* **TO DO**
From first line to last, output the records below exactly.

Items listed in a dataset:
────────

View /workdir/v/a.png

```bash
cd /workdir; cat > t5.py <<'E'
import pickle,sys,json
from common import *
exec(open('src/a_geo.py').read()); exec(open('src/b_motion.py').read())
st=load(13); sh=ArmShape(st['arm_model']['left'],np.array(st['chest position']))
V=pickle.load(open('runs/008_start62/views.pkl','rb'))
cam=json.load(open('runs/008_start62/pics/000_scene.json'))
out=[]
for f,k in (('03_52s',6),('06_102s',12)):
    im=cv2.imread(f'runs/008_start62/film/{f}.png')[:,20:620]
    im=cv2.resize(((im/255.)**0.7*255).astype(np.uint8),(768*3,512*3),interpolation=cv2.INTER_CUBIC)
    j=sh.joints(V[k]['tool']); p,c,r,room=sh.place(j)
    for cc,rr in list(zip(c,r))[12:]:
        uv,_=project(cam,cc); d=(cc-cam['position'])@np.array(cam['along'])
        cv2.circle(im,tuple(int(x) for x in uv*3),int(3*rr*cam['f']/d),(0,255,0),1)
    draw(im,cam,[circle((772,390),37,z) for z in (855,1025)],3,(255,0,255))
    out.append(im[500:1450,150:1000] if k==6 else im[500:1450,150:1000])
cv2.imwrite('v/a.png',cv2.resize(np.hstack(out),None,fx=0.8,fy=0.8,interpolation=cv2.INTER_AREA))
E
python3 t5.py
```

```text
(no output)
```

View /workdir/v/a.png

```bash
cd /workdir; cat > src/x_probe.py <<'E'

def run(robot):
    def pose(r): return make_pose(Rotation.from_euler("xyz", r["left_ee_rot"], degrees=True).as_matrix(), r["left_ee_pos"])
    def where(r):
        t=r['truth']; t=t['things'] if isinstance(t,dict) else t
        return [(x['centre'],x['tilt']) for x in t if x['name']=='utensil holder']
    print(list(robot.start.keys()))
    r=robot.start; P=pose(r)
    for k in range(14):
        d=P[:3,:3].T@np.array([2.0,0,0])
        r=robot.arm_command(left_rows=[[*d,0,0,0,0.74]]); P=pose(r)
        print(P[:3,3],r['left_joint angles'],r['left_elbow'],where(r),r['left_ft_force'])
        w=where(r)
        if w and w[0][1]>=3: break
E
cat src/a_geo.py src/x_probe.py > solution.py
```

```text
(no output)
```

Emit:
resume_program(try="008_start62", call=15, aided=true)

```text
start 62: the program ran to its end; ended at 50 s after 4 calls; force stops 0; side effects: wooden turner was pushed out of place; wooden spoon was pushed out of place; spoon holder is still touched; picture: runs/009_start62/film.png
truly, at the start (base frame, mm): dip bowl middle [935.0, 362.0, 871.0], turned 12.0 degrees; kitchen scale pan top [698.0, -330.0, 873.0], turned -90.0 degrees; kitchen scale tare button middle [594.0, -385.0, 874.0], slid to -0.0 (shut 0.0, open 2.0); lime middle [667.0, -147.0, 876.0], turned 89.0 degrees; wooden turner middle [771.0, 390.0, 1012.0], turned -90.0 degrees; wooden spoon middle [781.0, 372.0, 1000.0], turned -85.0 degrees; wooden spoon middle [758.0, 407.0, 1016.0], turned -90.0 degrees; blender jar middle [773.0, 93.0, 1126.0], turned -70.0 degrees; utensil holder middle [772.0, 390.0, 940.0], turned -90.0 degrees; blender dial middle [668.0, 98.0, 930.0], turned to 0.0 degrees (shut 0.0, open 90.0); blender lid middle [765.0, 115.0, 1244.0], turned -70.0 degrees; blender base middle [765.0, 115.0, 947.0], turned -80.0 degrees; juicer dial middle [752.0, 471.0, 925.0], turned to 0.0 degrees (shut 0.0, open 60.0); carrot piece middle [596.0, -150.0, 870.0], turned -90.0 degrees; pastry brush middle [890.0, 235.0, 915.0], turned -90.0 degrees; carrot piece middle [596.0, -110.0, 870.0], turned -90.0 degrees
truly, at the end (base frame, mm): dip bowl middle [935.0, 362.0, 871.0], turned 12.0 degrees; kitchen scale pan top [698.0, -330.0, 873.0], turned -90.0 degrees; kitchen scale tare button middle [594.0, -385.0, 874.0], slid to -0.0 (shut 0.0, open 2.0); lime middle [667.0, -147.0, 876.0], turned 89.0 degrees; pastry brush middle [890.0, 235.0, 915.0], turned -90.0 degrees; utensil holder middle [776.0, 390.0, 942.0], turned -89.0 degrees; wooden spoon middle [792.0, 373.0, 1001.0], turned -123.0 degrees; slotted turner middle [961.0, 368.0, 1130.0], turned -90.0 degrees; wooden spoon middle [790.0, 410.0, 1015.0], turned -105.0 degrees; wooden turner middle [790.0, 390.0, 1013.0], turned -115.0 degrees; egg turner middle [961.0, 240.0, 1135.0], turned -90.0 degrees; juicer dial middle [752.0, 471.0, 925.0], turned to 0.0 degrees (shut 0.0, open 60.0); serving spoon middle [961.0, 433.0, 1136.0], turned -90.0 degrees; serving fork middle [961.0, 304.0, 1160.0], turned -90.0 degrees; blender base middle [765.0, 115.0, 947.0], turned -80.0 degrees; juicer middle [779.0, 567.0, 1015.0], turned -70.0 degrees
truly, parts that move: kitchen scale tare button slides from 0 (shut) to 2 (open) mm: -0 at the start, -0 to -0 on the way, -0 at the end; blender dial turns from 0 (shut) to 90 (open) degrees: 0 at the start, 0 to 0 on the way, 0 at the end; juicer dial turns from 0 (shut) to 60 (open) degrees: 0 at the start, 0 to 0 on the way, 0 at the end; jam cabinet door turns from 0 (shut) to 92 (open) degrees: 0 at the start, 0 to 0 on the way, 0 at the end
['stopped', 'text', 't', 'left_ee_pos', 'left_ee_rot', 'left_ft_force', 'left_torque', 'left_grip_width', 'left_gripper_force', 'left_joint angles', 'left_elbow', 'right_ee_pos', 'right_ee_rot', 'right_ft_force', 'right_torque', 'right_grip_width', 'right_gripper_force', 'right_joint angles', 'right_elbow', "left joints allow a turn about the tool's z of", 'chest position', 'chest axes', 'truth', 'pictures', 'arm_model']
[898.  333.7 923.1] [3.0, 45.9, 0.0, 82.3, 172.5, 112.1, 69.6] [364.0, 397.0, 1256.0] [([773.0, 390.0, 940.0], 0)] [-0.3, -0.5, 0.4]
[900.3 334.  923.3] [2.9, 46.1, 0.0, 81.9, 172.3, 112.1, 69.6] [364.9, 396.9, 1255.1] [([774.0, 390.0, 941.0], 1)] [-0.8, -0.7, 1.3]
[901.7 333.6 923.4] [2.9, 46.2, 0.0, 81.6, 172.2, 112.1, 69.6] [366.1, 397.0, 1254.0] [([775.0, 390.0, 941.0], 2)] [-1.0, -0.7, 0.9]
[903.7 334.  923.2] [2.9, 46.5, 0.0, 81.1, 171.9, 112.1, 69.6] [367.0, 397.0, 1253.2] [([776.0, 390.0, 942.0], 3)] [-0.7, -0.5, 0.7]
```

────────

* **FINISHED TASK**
View /workdir/v/a.png

```bash
cd /workdir; cat > t5.py <<'E'
import pickle,sys,json
from common import *
exec(open('src/a_geo.py').read()); exec(open('src/b_motion.py').read())
st=load(13); sh=ArmShape(st['arm_model']['left'],np.array(st['chest position']))
V=pickle.load(open('runs/008_start62/views.pkl','rb'))
cam=json.load(open('runs/008_start62/pics/000_scene.json'))
out=[]
for f,k in (('03_52s',6),('06_102s',12)):
    im=cv2.imread(f'runs/008_start62/film/{f}.png')[:,20:620]
    im=cv2.resize(((im/255.)**0.7*255).astype(np.uint8),(768*3,512*3),interpolation=cv2.INTER_CUBIC)
    j=sh.joints(V[k]['tool']); p,c,r,room=sh.place(j)
    for cc,rr in list(zip(c,r))[12:]:
        uv,_=project(cam,cc); d=(cc-cam['position'])@np.array(cam['along'])
        cv2.circle(im,tuple(int(x) for x in uv*3),int(3*rr*cam['f']/d),(0,255,0),1)
    draw(im,cam,[circle((772,390),37,z) for z in (855,1025)],3,(255,0,255))
    out.append(im[500:1450,150:1000] if k==6 else im[500:1450,150:1000])
cv2.imwrite('v/a.png',cv2.resize(np.hstack(out),None,fx=0.8,fy=0.8,interpolation=cv2.INTER_AREA))
E
python3 t5.py
```

```text
(no output)
```

View /workdir/v/a.png

```bash
cd /workdir; cat > src/x_probe.py <<'E'

def run(robot):
    def pose(r): return make_pose(Rotation.from_euler("xyz", r["left_ee_rot"], degrees=True).as_matrix(), r["left_ee_pos"])
    def where(r):
        t=r['truth']; t=t['things'] if isinstance(t,dict) else t
        return [(x['centre'],x['tilt']) for x in t if x['name']=='utensil holder']
    print(list(robot.start.keys()))
    r=robot.start; P=pose(r)
    for k in range(14):
        d=P[:3,:3].T@np.array([2.0,0,0])
        r=robot.arm_command(left_rows=[[*d,0,0,0,0.74]]); P=pose(r)
        print(P[:3,3],r['left_joint angles'],r['left_elbow'],where(r),r['left_ft_force'])
        w=where(r)
        if w and w[0][1]>=3: break
E
cat src/a_geo.py src/x_probe.py > solution.py
```

```text
(no output)
```

Emit:
resume_program(try="008_start62", call=15, aided=true)

```text
start 62: the program ran to its end; ended at 50 s after 4 calls; force stops 0; side effects: wooden turner was pushed out of place; wooden spoon was pushed out of place; spoon holder is still touched; picture: runs/009_start62/film.png
truly, at the start (base frame, mm): dip bowl middle [935.0, 362.0, 871.0], turned 12.0 degrees; kitchen scale pan top [698.0, -330.0, 873.0], turned -90.0 degrees; kitchen scale tare button middle [594.0, -385.0, 874.0], slid to -0.0 (shut 0.0, open 2.0); lime middle [667.0, -147.0, 876.0], turned 89.0 degrees; wooden turner middle [771.0, 390.0, 1012.0], turned -90.0 degrees; wooden spoon middle [781.0, 372.0, 1000.0], turned -85.0 degrees; wooden spoon middle [758.0, 407.0, 1016.0], turned -90.0 degrees; blender jar middle [773.0, 93.0, 1126.0], turned -70.0 degrees; utensil holder middle [772.0, 390.0, 940.0], turned -90.0 degrees; blender dial middle [668.0, 98.0, 930.0], turned to 0.0 degrees (shut 0.0, open 90.0); blender lid middle [765.0, 115.0, 1244.0], turned -70.0 degrees; blender base middle [765.0, 115.0, 947.0], turned -80.0 degrees; juicer dial middle [752.0, 471.0, 925.0], turned to 0.0 degrees (shut 0.0, open 60.0); carrot piece middle [596.0, -150.0, 870.0], turned -90.0 degrees; pastry brush middle [890.0, 235.0, 915.0], turned -90.0 degrees; carrot piece middle [596.0, -110.0, 870.0], turned -90.0 degrees
truly, at the end (base frame, mm): dip bowl middle [935.0, 362.0, 871.0], turned 12.0 degrees; kitchen scale pan top [698.0, -330.0, 873.0], turned -90.0 degrees; kitchen scale tare button middle [594.0, -385.0, 874.0], slid to -0.0 (shut 0.0, open 2.0); lime middle [667.0, -147.0, 876.0], turned 89.0 degrees; pastry brush middle [890.0, 235.0, 915.0], turned -90.0 degrees; utensil holder middle [776.0, 390.0, 942.0], turned -89.0 degrees; wooden spoon middle [792.0, 373.0, 1001.0], turned -123.0 degrees; slotted turner middle [961.0, 368.0, 1130.0], turned -90.0 degrees; wooden spoon middle [790.0, 410.0, 1015.0], turned -105.0 degrees; wooden turner middle [790.0, 390.0, 1013.0], turned -115.0 degrees; egg turner middle [961.0, 240.0, 1135.0], turned -90.0 degrees; juicer dial middle [752.0, 471.0, 925.0], turned to 0.0 degrees (shut 0.0, open 60.0); serving spoon middle [961.0, 433.0, 1136.0], turned -90.0 degrees; serving fork middle [961.0, 304.0, 1160.0], turned -90.0 degrees; blender base middle [765.0, 115.0, 947.0], turned -80.0 degrees; juicer middle [779.0, 567.0, 1015.0], turned -70.0 degrees
truly, parts that move: kitchen scale tare button slides from 0 (shut) to 2 (open) mm: -0 at the start, -0 to -0 on the way, -0 at the end; blender dial turns from 0 (shut) to 90 (open) degrees: 0 at the start, 0 to 0 on the way, 0 at the end; juicer dial turns from 0 (shut) to 60 (open) degrees: 0 at the start, 0 to 0 on the way, 0 at the end; jam cabinet door turns from 0 (shut) to 92 (open) degrees: 0 at the start, 0 to 0 on the way, 0 at the end
['stopped', 'text', 't', 'left_ee_pos', 'left_ee_rot', 'left_ft_force', 'left_torque', 'left_grip_width', 'left_gripper_force', 'left_joint angles', 'left_elbow', 'right_ee_pos', 'right_ee_rot', 'right_ft_force', 'right_torque', 'right_grip_width', 'right_gripper_force', 'right_joint angles', 'right_elbow', "left joints allow a turn about the tool's z of", 'chest position', 'chest axes', 'truth', 'pictures', 'arm_model']
[898.  333.7 923.1] [3.0, 45.9, 0.0, 82.3, 172.5, 112.1, 69.6] [364.0, 397.0, 1256.0] [([773.0, 390.0, 940.0], 0)] [-0.3, -0.5, 0.4]
[900.3 334.  923.3] [2.9, 46.1, 0.0, 81.9, 172.3, 112.1, 69.6] [364.9, 396.9, 1255.1] [([774.0, 390.0, 941.0], 1)] [-0.8, -0.7, 1.3]
[901.7 333.6 923.4] [2.9, 46.2, 0.0, 81.6, 172.2, 112.1, 69.6] [366.1, 397.0, 1254.0] [([775.0, 390.0, 941.0], 2)] [-1.0, -0.7, 0.9]
[903.7 334.  923.2] [2.9, 46.5, 0.0, 81.1, 171.9, 112.1, 69.6] [367.0, 397.0, 1253.2] [([776.0, 390.0, 942.0], 3)] [-0.7, -0.5, 0.7]
```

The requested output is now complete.